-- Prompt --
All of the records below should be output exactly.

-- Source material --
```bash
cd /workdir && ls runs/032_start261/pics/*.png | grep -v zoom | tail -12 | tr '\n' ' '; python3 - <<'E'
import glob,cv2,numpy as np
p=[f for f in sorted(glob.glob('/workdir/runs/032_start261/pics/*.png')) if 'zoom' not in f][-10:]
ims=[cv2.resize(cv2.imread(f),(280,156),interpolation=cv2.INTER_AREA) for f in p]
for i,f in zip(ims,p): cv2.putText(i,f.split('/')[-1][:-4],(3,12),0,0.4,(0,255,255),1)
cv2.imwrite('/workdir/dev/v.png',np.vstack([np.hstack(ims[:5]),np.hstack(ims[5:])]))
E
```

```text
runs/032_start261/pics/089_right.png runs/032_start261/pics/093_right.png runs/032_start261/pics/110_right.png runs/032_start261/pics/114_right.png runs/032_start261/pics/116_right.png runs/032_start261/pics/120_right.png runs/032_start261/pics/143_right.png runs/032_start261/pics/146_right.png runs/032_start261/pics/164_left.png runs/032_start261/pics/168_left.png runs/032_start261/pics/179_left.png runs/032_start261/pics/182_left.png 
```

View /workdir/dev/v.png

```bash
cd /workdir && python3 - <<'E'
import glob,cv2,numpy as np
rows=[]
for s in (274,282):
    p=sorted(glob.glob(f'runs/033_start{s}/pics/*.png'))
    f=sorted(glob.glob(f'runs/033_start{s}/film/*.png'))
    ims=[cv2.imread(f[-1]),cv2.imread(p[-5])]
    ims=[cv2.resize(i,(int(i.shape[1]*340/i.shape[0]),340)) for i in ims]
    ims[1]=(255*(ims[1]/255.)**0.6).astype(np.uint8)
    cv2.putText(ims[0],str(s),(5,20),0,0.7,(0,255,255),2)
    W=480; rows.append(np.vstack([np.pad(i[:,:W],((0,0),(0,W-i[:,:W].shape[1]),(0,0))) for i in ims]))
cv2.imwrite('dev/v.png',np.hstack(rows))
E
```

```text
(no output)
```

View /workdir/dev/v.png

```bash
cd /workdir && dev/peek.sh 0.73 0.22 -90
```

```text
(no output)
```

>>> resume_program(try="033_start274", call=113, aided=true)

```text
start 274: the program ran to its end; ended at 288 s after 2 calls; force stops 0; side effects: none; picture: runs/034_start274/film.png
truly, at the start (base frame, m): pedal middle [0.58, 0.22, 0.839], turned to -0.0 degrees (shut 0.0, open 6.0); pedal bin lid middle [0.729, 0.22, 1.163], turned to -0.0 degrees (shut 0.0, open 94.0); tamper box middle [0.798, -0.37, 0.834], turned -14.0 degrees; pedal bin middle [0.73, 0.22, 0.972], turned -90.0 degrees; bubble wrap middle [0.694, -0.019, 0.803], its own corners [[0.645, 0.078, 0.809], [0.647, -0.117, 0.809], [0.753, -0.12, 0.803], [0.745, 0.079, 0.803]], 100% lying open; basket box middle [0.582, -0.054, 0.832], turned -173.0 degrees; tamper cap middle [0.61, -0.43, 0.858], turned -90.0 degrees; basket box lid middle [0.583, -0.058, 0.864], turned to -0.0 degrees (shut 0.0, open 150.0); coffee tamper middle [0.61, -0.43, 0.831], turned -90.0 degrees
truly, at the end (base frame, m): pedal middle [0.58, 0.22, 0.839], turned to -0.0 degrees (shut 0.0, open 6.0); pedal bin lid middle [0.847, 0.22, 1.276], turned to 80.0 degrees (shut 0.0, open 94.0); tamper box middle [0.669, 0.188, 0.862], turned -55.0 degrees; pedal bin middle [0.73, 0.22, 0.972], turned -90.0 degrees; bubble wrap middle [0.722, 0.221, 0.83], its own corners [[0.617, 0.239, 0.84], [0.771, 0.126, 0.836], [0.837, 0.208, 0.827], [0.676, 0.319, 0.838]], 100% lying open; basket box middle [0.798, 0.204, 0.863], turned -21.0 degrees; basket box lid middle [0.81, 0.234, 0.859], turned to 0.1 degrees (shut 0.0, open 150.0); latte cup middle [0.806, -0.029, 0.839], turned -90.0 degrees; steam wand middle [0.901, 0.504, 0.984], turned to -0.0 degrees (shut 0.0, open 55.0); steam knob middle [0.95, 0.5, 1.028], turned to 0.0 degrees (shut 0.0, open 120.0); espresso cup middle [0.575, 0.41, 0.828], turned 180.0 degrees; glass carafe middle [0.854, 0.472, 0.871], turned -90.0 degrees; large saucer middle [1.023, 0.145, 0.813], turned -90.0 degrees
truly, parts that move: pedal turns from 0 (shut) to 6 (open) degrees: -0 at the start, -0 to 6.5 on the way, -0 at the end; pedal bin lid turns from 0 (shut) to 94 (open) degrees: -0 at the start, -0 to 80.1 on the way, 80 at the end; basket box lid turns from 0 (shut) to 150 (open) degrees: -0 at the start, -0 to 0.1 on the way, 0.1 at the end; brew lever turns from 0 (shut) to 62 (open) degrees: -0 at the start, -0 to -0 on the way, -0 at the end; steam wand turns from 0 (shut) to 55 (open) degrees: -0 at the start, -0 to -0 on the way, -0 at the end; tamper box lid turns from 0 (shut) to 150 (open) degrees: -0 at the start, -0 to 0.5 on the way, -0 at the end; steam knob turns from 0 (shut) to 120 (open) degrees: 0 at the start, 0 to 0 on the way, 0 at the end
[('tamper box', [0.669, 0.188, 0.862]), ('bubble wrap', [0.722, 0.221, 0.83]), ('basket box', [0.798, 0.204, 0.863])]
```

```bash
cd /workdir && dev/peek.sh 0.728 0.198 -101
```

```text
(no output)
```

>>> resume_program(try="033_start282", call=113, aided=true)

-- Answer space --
```bash
cd /workdir && ls runs/032_start261/pics/*.png | grep -v zoom | tail -12 | tr '\n' ' '; python3 - <<'E'
import glob,cv2,numpy as np
p=[f for f in sorted(glob.glob('/workdir/runs/032_start261/pics/*.png')) if 'zoom' not in f][-10:]
ims=[cv2.resize(cv2.imread(f),(280,156),interpolation=cv2.INTER_AREA) for f in p]
for i,f in zip(ims,p): cv2.putText(i,f.split('/')[-1][:-4],(3,12),0,0.4,(0,255,255),1)
cv2.imwrite('/workdir/dev/v.png',np.vstack([np.hstack(ims[:5]),np.hstack(ims[5:])]))
E
```

```text
runs/032_start261/pics/089_right.png runs/032_start261/pics/093_right.png runs/032_start261/pics/110_right.png runs/032_start261/pics/114_right.png runs/032_start261/pics/116_right.png runs/032_start261/pics/120_right.png runs/032_start261/pics/143_right.png runs/032_start261/pics/146_right.png runs/032_start261/pics/164_left.png runs/032_start261/pics/168_left.png runs/032_start261/pics/179_left.png runs/032_start261/pics/182_left.png 
```

View /workdir/dev/v.png

```bash
cd /workdir && python3 - <<'E'
import glob,cv2,numpy as np
rows=[]
for s in (274,282):
    p=sorted(glob.glob(f'runs/033_start{s}/pics/*.png'))
    f=sorted(glob.glob(f'runs/033_start{s}/film/*.png'))
    ims=[cv2.imread(f[-1]),cv2.imread(p[-5])]
    ims=[cv2.resize(i,(int(i.shape[1]*340/i.shape[0]),340)) for i in ims]
    ims[1]=(255*(ims[1]/255.)**0.6).astype(np.uint8)
    cv2.putText(ims[0],str(s),(5,20),0,0.7,(0,255,255),2)
    W=480; rows.append(np.vstack([np.pad(i[:,:W],((0,0),(0,W-i[:,:W].shape[1]),(0,0))) for i in ims]))
cv2.imwrite('dev/v.png',np.hstack(rows))
E
```

```text
(no output)
```

View /workdir/dev/v.png

```bash
cd /workdir && dev/peek.sh 0.73 0.22 -90
```

```text
(no output)
```

>>> resume_program(try="033_start274", call=113, aided=true)

```text
start 274: the program ran to its end; ended at 288 s after 2 calls; force stops 0; side effects: none; picture: runs/034_start274/film.png
truly, at the start (base frame, m): pedal middle [0.58, 0.22, 0.839], turned to -0.0 degrees (shut 0.0, open 6.0); pedal bin lid middle [0.729, 0.22, 1.163], turned to -0.0 degrees (shut 0.0, open 94.0); tamper box middle [0.798, -0.37, 0.834], turned -14.0 degrees; pedal bin middle [0.73, 0.22, 0.972], turned -90.0 degrees; bubble wrap middle [0.694, -0.019, 0.803], its own corners [[0.645, 0.078, 0.809], [0.647, -0.117, 0.809], [0.753, -0.12, 0.803], [0.745, 0.079, 0.803]], 100% lying open; basket box middle [0.582, -0.054, 0.832], turned -173.0 degrees; tamper cap middle [0.61, -0.43, 0.858], turned -90.0 degrees; basket box lid middle [0.583, -0.058, 0.864], turned to -0.0 degrees (shut 0.0, open 150.0); coffee tamper middle [0.61, -0.43, 0.831], turned -90.0 degrees
truly, at the end (base frame, m): pedal middle [0.58, 0.22, 0.839], turned to -0.0 degrees (shut 0.0, open 6.0); pedal bin lid middle [0.847, 0.22, 1.276], turned to 80.0 degrees (shut 0.0, open 94.0); tamper box middle [0.669, 0.188, 0.862], turned -55.0 degrees; pedal bin middle [0.73, 0.22, 0.972], turned -90.0 degrees; bubble wrap middle [0.722, 0.221, 0.83], its own corners [[0.617, 0.239, 0.84], [0.771, 0.126, 0.836], [0.837, 0.208, 0.827], [0.676, 0.319, 0.838]], 100% lying open; basket box middle [0.798, 0.204, 0.863], turned -21.0 degrees; basket box lid middle [0.81, 0.234, 0.859], turned to 0.1 degrees (shut 0.0, open 150.0); latte cup middle [0.806, -0.029, 0.839], turned -90.0 degrees; steam wand middle [0.901, 0.504, 0.984], turned to -0.0 degrees (shut 0.0, open 55.0); steam knob middle [0.95, 0.5, 1.028], turned to 0.0 degrees (shut 0.0, open 120.0); espresso cup middle [0.575, 0.41, 0.828], turned 180.0 degrees; glass carafe middle [0.854, 0.472, 0.871], turned -90.0 degrees; large saucer middle [1.023, 0.145, 0.813], turned -90.0 degrees
truly, parts that move: pedal turns from 0 (shut) to 6 (open) degrees: -0 at the start, -0 to 6.5 on the way, -0 at the end; pedal bin lid turns from 0 (shut) to 94 (open) degrees: -0 at the start, -0 to 80.1 on the way, 80 at the end; basket box lid turns from 0 (shut) to 150 (open) degrees: -0 at the start, -0 to 0.1 on the way, 0.1 at the end; brew lever turns from 0 (shut) to 62 (open) degrees: -0 at the start, -0 to -0 on the way, -0 at the end; steam wand turns from 0 (shut) to 55 (open) degrees: -0 at the start, -0 to -0 on the way, -0 at the end; tamper box lid turns from 0 (shut) to 150 (open) degrees: -0 at the start, -0 to 0.5 on the way, -0 at the end; steam knob turns from 0 (shut) to 120 (open) degrees: 0 at the start, 0 to 0 on the way, 0 at the end
[('tamper box', [0.669, 0.188, 0.862]), ('bubble wrap', [0.722, 0.221, 0.83]), ('basket box', [0.798, 0.204, 0.863])]
```

```bash
cd /workdir && dev/peek.sh 0.728 0.198 -101
```

```text
(no output)
```

>>> resume_program(try="033_start282", call=113, aided=true)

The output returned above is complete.